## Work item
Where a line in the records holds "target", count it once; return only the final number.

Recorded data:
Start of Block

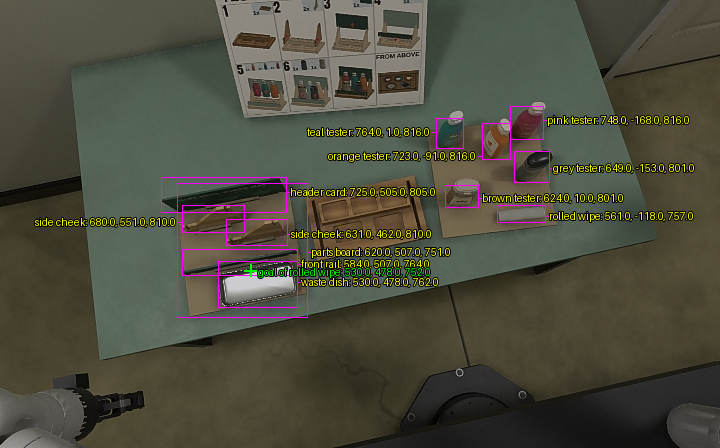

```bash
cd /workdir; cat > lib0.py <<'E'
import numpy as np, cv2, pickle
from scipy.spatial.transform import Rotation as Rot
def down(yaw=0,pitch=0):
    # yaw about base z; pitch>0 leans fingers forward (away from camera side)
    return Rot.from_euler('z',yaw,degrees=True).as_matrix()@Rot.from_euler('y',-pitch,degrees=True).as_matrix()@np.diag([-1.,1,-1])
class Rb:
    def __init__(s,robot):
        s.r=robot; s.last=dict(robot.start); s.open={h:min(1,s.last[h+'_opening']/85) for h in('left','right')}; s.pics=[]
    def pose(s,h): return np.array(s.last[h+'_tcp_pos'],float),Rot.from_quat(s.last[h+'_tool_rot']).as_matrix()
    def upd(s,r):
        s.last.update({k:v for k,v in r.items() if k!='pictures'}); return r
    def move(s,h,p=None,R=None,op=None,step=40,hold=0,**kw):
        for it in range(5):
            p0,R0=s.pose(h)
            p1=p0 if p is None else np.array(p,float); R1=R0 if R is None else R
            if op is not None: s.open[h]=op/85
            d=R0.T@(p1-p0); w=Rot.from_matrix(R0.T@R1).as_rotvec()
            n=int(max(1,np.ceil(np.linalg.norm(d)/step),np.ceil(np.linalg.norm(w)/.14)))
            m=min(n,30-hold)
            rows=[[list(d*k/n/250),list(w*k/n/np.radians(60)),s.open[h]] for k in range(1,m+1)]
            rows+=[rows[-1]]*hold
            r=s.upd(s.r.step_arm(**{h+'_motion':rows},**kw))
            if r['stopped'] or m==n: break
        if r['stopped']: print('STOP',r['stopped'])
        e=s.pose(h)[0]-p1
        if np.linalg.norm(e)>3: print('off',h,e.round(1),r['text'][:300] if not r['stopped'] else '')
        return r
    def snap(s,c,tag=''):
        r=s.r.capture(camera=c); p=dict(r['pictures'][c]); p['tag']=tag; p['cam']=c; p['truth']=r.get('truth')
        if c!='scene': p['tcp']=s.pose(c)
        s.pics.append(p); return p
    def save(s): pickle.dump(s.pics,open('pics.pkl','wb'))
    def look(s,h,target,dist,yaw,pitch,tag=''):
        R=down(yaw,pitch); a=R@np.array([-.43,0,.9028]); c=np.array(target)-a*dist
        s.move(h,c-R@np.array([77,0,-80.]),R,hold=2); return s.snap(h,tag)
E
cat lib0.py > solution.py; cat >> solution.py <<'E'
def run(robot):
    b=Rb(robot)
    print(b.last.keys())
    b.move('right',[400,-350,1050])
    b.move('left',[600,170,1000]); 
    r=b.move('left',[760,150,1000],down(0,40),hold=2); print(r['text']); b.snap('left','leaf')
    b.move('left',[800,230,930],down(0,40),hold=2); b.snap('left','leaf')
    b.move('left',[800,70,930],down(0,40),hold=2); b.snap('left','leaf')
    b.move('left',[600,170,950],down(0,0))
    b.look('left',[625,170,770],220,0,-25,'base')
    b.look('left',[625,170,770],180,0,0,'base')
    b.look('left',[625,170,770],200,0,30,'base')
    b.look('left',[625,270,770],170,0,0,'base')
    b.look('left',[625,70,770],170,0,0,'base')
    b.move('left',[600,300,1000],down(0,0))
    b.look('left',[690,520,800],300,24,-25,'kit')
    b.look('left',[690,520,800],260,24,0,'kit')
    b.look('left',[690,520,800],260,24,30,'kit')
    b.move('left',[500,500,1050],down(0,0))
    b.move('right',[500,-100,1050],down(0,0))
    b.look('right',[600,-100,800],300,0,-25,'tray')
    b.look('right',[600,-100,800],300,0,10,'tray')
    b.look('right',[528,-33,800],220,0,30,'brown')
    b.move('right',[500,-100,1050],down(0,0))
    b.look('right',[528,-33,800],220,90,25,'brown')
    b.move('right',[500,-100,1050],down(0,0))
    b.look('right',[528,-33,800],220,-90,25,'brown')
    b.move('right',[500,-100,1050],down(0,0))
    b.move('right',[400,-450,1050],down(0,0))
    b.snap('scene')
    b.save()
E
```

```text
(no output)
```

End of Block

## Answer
2